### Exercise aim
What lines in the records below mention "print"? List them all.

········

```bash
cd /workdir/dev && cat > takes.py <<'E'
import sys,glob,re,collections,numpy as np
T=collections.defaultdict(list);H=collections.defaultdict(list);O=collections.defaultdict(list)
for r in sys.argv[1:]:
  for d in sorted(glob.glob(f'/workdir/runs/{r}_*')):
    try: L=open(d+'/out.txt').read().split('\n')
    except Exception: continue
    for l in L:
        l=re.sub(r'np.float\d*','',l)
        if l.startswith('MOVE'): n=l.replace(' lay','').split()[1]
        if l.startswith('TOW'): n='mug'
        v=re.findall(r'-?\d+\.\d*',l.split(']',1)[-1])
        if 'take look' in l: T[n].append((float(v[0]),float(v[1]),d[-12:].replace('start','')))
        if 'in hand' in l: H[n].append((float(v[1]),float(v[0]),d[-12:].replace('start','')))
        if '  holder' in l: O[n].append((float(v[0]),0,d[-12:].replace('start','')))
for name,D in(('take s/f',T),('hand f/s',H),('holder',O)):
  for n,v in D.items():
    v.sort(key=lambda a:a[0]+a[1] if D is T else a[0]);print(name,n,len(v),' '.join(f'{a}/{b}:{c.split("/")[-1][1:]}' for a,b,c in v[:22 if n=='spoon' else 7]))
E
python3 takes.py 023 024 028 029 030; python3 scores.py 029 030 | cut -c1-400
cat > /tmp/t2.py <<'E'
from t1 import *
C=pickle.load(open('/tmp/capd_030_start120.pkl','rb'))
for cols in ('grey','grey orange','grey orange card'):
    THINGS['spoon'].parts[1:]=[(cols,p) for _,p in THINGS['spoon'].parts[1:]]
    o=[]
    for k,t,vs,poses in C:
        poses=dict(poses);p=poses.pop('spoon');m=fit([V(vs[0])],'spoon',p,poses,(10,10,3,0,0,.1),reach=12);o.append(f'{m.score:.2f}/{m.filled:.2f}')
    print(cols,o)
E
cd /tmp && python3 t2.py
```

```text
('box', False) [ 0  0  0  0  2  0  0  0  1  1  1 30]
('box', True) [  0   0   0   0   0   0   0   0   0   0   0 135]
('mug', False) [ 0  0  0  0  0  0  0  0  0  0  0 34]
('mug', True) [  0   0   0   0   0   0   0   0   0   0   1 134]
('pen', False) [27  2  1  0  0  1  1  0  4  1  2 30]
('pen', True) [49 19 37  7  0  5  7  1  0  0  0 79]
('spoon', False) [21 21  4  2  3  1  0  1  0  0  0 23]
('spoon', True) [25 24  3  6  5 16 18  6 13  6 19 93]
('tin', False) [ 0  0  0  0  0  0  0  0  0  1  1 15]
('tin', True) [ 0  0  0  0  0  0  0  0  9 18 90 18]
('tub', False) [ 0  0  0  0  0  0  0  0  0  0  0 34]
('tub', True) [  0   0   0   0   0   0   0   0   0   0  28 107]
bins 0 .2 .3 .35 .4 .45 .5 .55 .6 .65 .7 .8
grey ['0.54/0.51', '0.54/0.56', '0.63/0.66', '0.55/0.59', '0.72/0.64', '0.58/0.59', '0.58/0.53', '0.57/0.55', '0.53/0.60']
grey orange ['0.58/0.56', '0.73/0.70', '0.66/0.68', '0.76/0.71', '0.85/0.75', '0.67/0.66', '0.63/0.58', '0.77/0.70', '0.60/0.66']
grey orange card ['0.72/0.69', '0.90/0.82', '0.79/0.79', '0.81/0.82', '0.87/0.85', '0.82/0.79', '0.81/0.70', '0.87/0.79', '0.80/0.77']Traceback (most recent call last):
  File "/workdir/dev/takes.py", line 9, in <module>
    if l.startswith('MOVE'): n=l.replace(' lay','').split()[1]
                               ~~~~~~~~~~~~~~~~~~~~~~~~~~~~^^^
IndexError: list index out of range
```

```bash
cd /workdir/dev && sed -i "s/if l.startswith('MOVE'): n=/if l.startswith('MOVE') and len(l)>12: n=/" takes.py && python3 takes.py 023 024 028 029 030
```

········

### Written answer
    v.sort(key=lambda a:a[0]+a[1] if D is T else a[0]);print(name,n,len(v),' '.join(f'{a}/{b}:{c.split("/")[-1][1:]}' for a,b,c in v[:22 if n=='spoon' else 7]))
    print(cols,o)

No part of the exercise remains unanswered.